Zico sahaya!
Müthiş ilk yarının ardından hepimiz mucizenin peşine düşmüştük. Alex, Kezman ve Tümer'in bir arada oynadığı takımın defansif zaafları olacağını düşünürken, üç yıldızın da sahaya ruhlarını koyduklarını görüyorduk. İki golü ustaca yaratmışlar ve tur kapısını aralamışlardı. Geriye kalan skoru koruyarak fırsatları değerlendirmekti. Buna karşılık Van Gaal, ikinci yarıya iki ofansif değişiklik ile başlayıp, oyunu etkili biçimde iki kanattan oynamaya başladı. Yine de F.Bahçe defansı direniyor, özellikle Lugano tek başına rakibin karşısına dikiliyordu.
BU DERS BREZİLYA'DA YOK MU? F.Bahçe takımının bu istek karşısındaki direnci ve konsantrasyonu üst düzeyde kaldı. Disiplinli oynadılar ve yardımlaştılar. Ama ilk yarıdaki gibi çıkamıyor, ilerde çoğalamıyor, rakibi az adamla yakaladıklarında hızlanamıyorlardı. Kezman ve Alex, yorgunluk sinyalleri veriyor, Tümer ise orta saha elbisesini üstünden çıkarmadan, futbol mantalitesini alt üst edecek şekilde çalışkan kalıyordu.Bu noktada oyuncular büyük takım genlerini hareket geçirip, kimsenin ummadığı bir skoru yakalamışlardı. Bunu sürdürecek istikrarın kulübeden gelen emirle kalması gerekiyordu. Zico galip takımı bozmuyor, Kezman ve Alex'e katlanmaya devam ediyor, belki de "Duran top olur da, bir şeyler yaparım" diye düşünüyordu. Böyle olması lazım. Çünkü rakibe teslim olmaya başlayan takımınızın ruhunu geri getirecek hareketi yapmanız teknik direktörlüğün anayasasında var. Ama bu ders Brezilya'da okutulmuyorsa, bunu da bilemeyiz. Dakikalar geçtikçe umutlar artıyordu.
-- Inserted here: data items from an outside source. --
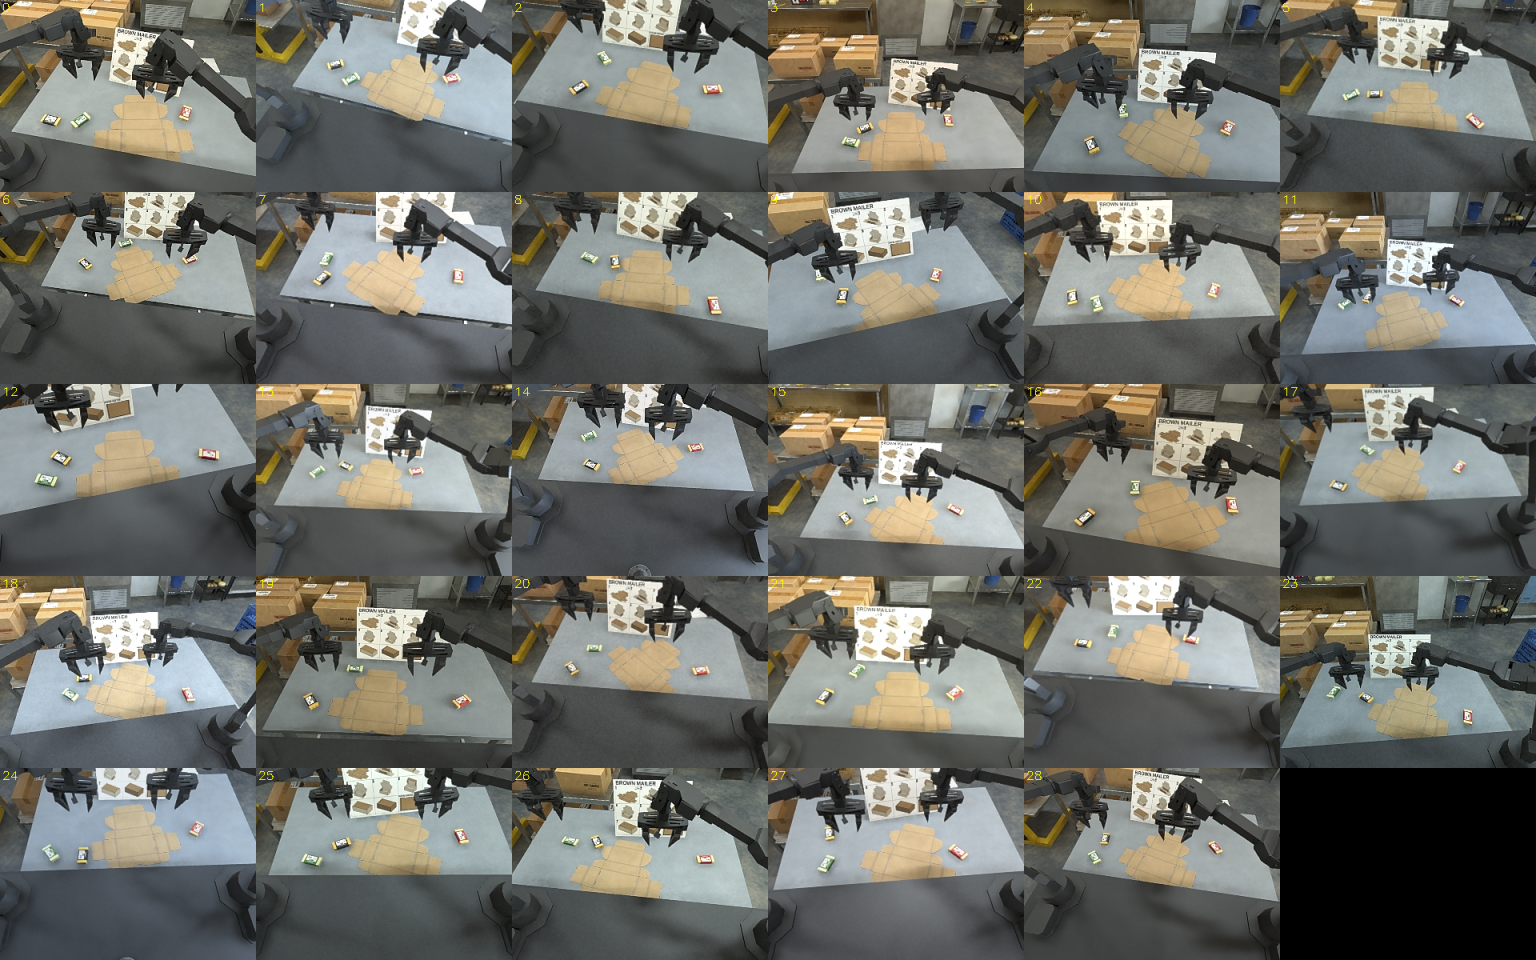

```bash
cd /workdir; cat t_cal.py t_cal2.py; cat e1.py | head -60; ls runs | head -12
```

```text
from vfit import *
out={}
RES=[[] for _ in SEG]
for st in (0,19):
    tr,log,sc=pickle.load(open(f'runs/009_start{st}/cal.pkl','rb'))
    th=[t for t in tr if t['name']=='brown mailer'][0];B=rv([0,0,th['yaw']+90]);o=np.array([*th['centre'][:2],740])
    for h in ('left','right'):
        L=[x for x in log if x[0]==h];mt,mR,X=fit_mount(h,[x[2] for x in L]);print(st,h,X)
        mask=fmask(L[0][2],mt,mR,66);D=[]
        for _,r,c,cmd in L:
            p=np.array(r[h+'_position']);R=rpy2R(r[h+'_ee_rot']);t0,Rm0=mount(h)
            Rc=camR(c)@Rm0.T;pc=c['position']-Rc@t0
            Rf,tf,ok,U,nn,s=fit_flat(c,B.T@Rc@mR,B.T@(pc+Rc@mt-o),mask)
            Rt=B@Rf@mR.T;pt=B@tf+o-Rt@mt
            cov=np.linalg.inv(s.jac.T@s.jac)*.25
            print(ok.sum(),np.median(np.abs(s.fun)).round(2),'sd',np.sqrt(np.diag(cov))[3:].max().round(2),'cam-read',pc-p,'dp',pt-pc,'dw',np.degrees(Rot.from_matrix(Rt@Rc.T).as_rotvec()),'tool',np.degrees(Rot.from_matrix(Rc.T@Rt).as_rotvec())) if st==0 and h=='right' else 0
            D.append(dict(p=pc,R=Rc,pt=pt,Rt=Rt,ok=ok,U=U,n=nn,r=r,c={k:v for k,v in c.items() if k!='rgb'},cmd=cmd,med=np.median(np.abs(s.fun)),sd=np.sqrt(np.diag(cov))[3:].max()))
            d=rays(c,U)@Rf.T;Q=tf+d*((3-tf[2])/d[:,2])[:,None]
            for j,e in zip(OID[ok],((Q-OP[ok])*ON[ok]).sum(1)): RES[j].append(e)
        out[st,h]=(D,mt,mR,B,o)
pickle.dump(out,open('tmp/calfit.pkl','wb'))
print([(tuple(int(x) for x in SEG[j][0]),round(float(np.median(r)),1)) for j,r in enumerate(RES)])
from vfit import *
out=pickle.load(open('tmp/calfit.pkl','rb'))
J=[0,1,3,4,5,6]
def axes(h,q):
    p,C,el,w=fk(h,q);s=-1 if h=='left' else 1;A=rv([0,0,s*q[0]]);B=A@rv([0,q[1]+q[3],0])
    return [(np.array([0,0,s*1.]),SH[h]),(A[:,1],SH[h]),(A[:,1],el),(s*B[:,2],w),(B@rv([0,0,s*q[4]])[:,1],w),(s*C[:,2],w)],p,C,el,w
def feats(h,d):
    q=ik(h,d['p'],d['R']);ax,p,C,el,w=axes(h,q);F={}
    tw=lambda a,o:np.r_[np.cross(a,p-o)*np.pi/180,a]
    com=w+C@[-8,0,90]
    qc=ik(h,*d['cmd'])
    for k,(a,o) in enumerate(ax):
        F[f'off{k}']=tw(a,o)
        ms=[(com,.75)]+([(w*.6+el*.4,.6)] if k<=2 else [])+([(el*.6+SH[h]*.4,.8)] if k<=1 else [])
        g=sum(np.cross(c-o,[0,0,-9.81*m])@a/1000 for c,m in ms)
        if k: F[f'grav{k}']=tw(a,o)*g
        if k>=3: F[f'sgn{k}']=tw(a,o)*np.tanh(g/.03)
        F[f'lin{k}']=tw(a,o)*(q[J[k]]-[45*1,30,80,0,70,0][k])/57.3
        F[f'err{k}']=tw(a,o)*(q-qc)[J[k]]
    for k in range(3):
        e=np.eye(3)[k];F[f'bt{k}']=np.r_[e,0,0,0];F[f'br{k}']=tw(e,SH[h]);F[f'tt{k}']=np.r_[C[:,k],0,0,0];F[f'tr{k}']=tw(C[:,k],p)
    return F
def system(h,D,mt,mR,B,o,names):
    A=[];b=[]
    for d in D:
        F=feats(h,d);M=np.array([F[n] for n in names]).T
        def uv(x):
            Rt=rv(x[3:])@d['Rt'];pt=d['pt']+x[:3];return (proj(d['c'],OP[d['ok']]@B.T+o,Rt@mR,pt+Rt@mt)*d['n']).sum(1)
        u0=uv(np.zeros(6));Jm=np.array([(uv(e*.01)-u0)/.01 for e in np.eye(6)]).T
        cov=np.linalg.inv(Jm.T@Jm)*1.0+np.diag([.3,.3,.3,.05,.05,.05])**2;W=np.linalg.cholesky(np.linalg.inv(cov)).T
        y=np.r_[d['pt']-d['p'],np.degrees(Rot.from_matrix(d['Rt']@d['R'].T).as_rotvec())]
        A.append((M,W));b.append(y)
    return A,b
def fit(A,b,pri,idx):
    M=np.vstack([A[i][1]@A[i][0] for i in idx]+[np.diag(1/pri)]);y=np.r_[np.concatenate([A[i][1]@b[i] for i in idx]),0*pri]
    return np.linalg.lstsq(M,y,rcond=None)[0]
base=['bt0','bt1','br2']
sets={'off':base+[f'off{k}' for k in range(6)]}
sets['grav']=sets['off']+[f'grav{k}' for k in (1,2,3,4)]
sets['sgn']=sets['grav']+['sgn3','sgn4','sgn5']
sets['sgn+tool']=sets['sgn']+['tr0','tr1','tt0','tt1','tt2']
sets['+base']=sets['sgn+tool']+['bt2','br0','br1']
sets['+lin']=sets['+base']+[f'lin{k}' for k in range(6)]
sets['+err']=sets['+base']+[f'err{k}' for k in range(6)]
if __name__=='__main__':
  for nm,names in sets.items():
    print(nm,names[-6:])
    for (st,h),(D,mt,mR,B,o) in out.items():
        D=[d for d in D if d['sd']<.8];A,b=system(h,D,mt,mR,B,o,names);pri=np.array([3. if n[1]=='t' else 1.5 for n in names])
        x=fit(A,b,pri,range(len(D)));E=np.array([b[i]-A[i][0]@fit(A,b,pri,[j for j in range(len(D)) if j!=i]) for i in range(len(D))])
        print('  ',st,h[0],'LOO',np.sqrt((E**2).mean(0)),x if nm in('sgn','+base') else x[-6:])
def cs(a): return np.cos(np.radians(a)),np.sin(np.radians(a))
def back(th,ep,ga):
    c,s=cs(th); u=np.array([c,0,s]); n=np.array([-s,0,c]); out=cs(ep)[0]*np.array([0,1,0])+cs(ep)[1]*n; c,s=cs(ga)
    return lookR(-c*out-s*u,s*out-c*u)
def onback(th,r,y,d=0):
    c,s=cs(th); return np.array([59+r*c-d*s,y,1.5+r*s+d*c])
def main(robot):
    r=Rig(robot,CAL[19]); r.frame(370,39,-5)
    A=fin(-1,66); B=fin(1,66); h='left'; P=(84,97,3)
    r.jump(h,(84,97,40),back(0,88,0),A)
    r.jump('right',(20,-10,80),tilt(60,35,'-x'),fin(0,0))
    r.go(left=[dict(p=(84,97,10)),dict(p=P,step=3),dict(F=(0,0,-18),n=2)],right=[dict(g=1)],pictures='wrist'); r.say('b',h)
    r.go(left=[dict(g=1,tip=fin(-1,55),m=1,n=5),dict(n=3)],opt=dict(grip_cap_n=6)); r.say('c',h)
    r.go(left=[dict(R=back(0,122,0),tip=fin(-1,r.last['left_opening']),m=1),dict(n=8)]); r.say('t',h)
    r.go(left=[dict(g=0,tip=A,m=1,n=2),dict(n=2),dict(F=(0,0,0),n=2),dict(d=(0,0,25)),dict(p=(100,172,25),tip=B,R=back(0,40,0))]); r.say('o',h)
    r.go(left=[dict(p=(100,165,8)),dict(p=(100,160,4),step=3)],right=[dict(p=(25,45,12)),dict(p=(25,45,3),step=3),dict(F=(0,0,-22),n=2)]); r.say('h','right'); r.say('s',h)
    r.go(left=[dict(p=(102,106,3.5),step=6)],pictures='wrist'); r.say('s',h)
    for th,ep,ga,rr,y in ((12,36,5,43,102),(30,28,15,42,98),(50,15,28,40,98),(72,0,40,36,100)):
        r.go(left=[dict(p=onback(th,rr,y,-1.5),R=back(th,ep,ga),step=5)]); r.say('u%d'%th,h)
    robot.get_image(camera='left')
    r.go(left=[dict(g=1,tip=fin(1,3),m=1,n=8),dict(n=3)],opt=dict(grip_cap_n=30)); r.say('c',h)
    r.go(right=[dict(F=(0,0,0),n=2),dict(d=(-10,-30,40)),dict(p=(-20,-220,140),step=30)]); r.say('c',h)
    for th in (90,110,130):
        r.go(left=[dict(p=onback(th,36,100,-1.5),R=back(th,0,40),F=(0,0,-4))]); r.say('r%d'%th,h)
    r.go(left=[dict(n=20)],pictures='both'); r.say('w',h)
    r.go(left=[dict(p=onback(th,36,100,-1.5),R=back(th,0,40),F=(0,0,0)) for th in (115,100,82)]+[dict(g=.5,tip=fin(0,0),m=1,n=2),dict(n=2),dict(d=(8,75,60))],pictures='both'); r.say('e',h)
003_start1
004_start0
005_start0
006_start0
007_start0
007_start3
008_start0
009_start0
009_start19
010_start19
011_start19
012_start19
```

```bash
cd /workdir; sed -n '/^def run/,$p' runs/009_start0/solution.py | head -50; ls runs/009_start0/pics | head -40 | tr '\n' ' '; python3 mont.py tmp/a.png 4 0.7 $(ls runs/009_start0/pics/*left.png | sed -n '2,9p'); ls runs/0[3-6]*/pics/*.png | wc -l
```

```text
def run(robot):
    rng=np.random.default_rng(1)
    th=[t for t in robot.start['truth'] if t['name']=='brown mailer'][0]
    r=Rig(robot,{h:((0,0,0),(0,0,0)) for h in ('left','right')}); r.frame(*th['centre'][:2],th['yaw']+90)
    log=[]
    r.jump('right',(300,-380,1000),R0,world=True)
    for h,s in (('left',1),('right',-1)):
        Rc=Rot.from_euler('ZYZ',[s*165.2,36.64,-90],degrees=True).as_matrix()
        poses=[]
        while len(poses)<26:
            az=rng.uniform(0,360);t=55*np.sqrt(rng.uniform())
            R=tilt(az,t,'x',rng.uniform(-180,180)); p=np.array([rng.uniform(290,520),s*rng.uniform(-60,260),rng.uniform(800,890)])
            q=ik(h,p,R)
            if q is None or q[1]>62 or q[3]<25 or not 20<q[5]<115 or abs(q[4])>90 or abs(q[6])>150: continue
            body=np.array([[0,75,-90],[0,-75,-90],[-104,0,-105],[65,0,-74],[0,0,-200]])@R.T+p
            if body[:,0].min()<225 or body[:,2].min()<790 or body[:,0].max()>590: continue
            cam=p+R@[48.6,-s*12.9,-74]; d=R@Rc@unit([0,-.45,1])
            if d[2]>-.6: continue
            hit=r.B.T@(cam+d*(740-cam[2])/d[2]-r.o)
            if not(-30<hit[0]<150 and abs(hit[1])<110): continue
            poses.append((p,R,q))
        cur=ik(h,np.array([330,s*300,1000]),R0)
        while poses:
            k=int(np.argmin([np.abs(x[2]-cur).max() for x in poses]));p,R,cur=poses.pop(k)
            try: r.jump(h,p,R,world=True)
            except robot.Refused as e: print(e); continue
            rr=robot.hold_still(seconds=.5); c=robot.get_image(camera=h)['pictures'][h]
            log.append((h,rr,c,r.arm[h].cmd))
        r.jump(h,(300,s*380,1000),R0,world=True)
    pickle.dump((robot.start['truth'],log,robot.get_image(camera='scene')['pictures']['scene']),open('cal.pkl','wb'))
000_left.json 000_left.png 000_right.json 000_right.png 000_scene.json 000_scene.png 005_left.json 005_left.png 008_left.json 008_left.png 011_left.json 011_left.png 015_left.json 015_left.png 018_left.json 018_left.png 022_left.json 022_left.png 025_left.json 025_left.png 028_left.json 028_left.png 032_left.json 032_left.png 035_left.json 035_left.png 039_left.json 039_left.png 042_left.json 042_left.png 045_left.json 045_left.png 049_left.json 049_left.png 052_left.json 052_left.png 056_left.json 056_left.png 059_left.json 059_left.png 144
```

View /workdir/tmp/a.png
Alkmaar farkı 64'te bire indirdikten sonra takım yeteneklerini ön plana çıkarıp, oyunu geniş alana yığdı. Yine de gedik yaratamadı. Ta ki bir duran top, bir pozisyon hatası, bir kaleci kararsızlığı ve garip kafa golü gelene kadar. "Böyle mi olmalıydı?" diyerek isyan ettik. Fenerbahçeli futbolcular istediklerinde büyük olabileceklerini gördüler. Bu önemli. Zico da teknik direktör olduğunu hatırlarsa sorun kalmayacak.